Ambition is considered both a vice and virtue in modern society. I have mixed feelings about my own ambitions. Oh I could call them "hopes and dreams" and that would be far more acceptable but realistically it is the same. My desire to engage an audience is, perhaps, innate to my identity. There is not a time in my life that I can remember when some aspect of my time was not directed to this end in some fashion. And yet my young desire to perform and entertain has shifted to a desire to express and communicate. This blog succeeds in quenching some of that need. However, blogs and internet communication are often unsatisfying outlets, as they can feel like performing Shakespeare in the dark. Can anyone hear you? or see you? Does anyone care what about what you are doing or trying to do? These fears are somewhat alleviated here by group authorship...

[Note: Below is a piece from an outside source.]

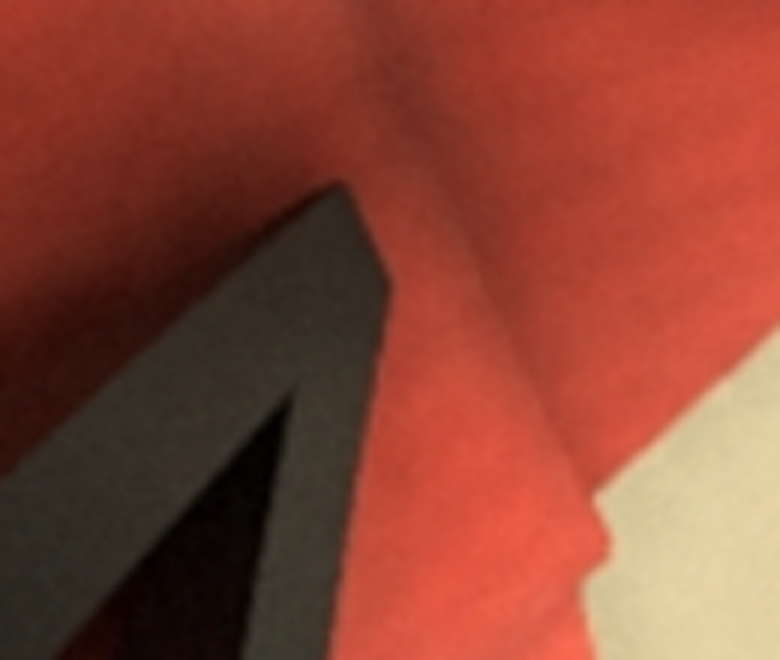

My question, which perpetuates my own frustration and dissatisfaction is not: Do you care? or Can you see me? but, What am I doing? According to Dorothy Sayers I might be classified as an artist all energy and no idea... Although in reality I am exhausted and rarely energetic. I move amongst my own shadows of doubt looking for something... Perhaps we will have a child and I will find focus, perhaps I will be given an opportunity which will crystallize things, perhaps I will meet someone who will make things clear... But after 10 years of pursuing God for these things, learning to think, and discerning in community, it is my conviction that we must learn to live in the shadowy reality of our own subjectivity. I must continue to step into the darkness by faith, because all is darkness. It is my hope to walk while holding hands with those I love. It is the deep torture of my soul to be weighed down with the call to speak and simultaneously deep uncertainty about what to say, or perhaps my uncertainty is a mask for inability to commit to a subject or perspective...
So I am most curious regarding your thoughts of ambition as a subject and its role in the Christian life...
How common is my sense of dissatisfaction? I perceive, perhaps wrongly, that many other people are much more content within life's mundane routines and much more capable of finding joy in the doldrums of the grind...
Is existential discomfort good or bad? Some might say that comfort and lack of personal tension should be considered a bad sign.
Is the my decision thus far to confine myself to a context (e.g. Vancouver) that I do not particularly like, in order to attempt to work out my loathing of North America, reasonable or does it make more sense to run off somewhere and hopefully shatter my naive and romantic illusions regarding other parts of the world? This seems a common experience of many people.
Is my restlessness genetic, merely skipping a generation, and now simply expressed in the anxiety of my postmodern generation?
I apologize for what, perhaps, is far too personal a post for the public nature of this setting.